When he started his preview videos, instead of telling viewers which moves to make, Jay would try to educate by explaining his ideas and logic. Did the videos cause him to become more stubborn because of the added scrutiny he put himself under? Did they affect his ability to play instinctively as he became more concerned about defending an idea?
It must be very difficult when you call yourself the world’s #1 FPL player to admit you may have made a mistake and correct it. It seemed to have a ripple effect and compromised his judgement.
Crystal Palace’s Wilfried Zaha and West Ham’s Marko Arnautovic were largely ignored. Players like Chelsea’s Willian, Tottenham’s Son and Alli, Leicester’s Vardy and Mahrez, Manchester United’s Jesse Lingard, and Watford’s Richarlison, were all either owned just after they had stopped hauling or sold just before they did, or both.
MATTHEW’S SECOND HALF COMEBACK
Although Matthew fell into many of the same traps as Jay – selling Hazard just before his good run, buying Willian just after his – he also managed to use better judgement on a number of players. In addition to keeping Mahrez and Vardy for the final gameweek, he bought Son and Stoke’s Xherdan Shaqiri for their most productive periods.

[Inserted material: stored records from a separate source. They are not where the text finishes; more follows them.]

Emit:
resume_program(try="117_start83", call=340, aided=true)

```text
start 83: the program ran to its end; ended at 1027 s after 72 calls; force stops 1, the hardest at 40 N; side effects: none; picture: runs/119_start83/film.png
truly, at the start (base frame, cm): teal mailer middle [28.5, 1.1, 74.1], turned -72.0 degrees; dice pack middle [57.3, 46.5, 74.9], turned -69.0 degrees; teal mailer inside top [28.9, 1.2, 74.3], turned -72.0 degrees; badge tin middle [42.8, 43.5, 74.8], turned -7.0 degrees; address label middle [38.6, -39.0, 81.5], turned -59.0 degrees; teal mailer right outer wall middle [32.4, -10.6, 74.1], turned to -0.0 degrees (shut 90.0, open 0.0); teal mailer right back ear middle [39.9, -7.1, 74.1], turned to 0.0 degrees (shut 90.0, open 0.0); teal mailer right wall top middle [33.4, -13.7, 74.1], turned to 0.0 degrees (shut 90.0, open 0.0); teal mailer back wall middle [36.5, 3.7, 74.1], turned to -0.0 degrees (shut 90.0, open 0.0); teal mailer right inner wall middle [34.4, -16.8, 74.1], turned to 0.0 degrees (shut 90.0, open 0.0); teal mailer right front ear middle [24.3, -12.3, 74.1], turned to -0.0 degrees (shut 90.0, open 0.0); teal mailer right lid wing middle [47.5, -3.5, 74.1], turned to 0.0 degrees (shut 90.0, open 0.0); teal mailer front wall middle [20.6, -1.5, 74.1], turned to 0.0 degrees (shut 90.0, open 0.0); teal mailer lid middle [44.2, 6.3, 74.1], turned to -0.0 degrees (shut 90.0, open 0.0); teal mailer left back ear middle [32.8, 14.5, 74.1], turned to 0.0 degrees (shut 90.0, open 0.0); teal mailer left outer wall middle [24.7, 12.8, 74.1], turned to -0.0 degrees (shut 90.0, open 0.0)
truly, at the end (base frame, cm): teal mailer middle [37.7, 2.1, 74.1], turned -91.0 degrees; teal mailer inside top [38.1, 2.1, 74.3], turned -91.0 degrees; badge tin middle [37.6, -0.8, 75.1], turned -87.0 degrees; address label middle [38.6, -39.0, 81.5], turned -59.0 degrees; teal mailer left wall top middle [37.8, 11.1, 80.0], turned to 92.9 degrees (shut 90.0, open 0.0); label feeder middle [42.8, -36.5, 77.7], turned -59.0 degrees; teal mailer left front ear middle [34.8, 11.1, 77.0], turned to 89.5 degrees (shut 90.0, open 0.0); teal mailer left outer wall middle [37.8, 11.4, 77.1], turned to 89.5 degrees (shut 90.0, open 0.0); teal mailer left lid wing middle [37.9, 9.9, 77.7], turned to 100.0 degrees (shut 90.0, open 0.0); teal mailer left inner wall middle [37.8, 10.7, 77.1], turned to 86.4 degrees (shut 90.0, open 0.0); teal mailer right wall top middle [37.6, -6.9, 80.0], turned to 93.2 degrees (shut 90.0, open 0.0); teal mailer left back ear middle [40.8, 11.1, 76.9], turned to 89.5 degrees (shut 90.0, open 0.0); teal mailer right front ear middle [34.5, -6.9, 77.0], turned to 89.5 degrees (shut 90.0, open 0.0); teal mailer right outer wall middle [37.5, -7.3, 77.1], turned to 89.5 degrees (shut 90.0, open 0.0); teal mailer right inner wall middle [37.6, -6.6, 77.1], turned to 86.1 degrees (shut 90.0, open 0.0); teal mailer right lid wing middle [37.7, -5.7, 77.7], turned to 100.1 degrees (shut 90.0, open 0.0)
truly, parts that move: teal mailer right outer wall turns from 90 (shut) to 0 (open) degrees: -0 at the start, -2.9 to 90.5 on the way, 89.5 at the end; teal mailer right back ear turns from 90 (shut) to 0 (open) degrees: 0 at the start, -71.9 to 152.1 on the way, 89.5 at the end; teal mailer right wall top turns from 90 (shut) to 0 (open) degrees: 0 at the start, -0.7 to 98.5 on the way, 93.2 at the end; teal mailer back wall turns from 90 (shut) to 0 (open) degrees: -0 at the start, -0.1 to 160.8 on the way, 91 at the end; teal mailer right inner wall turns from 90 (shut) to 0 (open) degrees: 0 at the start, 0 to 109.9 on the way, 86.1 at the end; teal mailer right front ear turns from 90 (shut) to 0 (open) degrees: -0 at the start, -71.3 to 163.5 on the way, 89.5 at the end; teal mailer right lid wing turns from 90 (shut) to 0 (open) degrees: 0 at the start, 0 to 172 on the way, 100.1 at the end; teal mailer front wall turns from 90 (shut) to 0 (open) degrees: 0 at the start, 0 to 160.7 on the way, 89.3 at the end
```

He took only three hits in the second half of the season, and from Gameweek 19 onwards was the most successful manager out of the Top Five in terms of points gained from immediate transfers with 89. Jay managed 53 points over the same period.
Double Gameweek 37 saw him sell Salah instead of Mahrez, in a move that demonstrated both patience in Mahrez and maximising his budget – Chelsea’s Andreas Christensen was upgraded to Tottenham’s Jan Vertonghen as part of a 19 point gain. Jay would have been proud.
However, Jay had bought Salah for a hit the previous gameweek, perhaps the repercussions of Kanexit played on his mind.
Despite their relative successes and failures, Matthew and Jay still had excellent seasons by most standards, both comfortably beating the AI manager featured on the BBC. However in Jay’s case, perhaps not the exceptional season it at one point promised to be.